In the second trimester, conduct level II (high risk) anatomical surveys and echocardiograms to screen for fetal cardiac disease (as you would in a diabetic mother). Establish a minimum surveillance schedule of at least every 2 weeks for amniotic fluid between 16 and 28 weeks’ gestation, and every 4 weeks for fetal growth between 16 and 32 weeks’ gestation.

In the third trimester, continue the surveillance of amniotic fluid and fetal growth. Consider performing non–stress tests and Doppler ultrasounds. There’s debate about the optimal gestational age for delivery of monochorionic twins, between 36 and 38 weeks. "We’re not sure when to deliver," Dr. Rand said, but he recommends delivering monochorionic twins who’ve had issues with growth, fluid, or other aspects during pregnancy closer to 36 weeks and delivering twins with no issues closer to 38 weeks. "Monochorionicity is not, in and of itself, an indication for cesarean delivery," he added.

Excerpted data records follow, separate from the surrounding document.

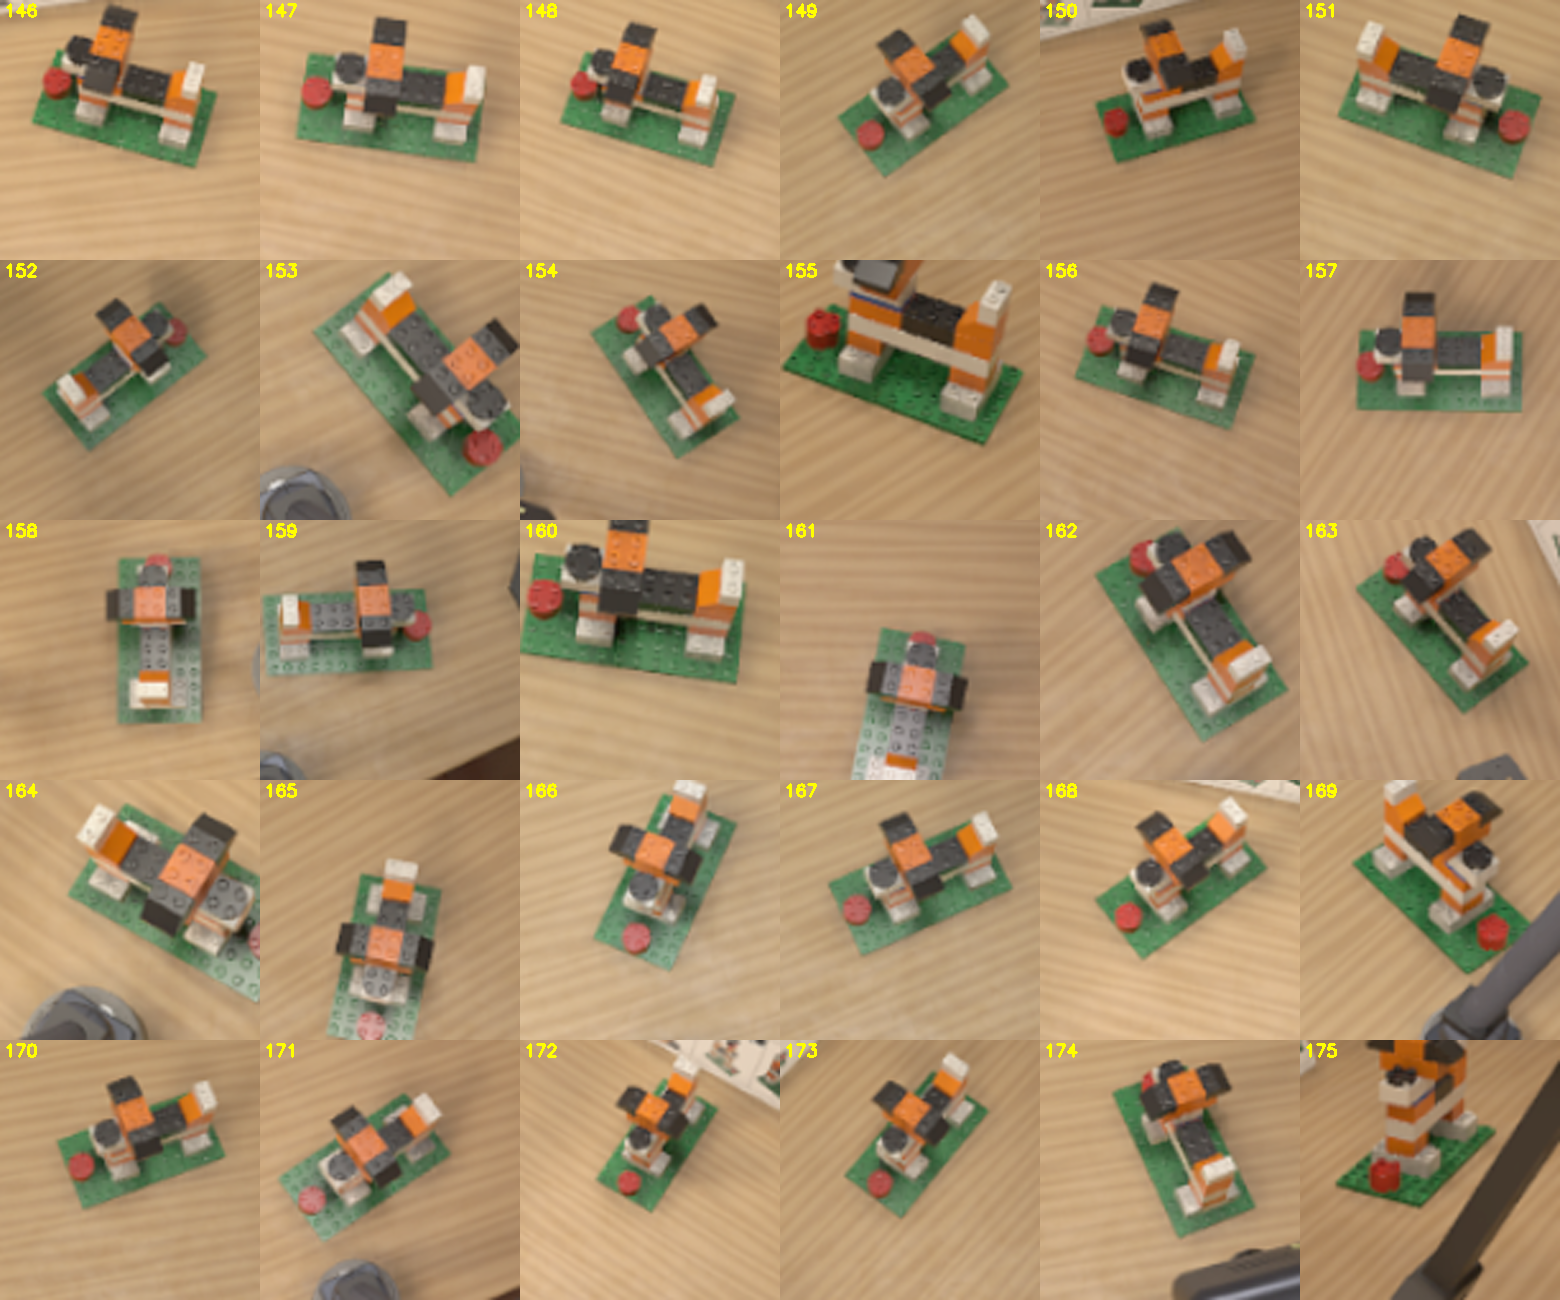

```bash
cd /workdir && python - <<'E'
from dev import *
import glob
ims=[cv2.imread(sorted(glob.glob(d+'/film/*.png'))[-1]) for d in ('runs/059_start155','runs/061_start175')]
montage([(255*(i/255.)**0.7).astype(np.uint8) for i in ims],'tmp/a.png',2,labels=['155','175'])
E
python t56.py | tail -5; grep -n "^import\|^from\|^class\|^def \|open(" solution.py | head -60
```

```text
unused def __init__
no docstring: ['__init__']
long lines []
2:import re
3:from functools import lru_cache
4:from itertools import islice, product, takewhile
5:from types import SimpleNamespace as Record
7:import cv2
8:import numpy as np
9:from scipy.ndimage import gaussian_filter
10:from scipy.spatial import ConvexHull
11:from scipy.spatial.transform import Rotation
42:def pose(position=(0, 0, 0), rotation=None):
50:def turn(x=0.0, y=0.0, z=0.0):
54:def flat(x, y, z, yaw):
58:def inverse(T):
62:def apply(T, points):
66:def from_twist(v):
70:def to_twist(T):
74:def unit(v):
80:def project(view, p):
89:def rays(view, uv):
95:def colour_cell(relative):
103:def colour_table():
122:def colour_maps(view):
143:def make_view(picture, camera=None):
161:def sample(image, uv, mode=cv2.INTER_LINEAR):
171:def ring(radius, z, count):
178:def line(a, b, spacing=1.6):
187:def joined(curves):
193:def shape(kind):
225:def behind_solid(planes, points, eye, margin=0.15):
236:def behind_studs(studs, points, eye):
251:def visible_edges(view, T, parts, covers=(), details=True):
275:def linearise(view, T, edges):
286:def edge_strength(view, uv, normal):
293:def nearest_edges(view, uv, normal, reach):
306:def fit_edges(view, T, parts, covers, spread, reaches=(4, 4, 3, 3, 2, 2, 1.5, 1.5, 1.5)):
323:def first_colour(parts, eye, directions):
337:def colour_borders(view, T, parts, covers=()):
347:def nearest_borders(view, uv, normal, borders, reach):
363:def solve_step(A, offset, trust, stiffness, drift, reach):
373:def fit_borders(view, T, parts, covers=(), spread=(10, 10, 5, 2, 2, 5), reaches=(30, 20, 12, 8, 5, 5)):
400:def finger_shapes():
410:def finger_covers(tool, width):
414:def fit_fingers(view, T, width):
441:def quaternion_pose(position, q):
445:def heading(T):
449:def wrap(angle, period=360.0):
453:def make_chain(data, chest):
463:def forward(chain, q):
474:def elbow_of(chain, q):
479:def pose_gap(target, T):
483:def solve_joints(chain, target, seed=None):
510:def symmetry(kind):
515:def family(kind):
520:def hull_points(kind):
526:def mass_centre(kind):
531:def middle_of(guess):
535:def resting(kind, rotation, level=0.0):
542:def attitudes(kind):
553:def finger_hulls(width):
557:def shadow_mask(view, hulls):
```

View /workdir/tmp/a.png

Approximately 75% of twins are dizygotic (from two separate eggs, each fertilized by sperm) and thus dichorionic. Among the 25% of twin pregnancies that are monozygotic (from one egg), the egg splits more slowly in 75% of cases, creating monochorionic twins that share a placenta and circulation. In the other 25% of monozygotic twins, the egg splits quickly, within 3 days, yielding two separate units and creating dichorionic twins, each with their own placenta.

Dr. Rand reported having no financial disclosures.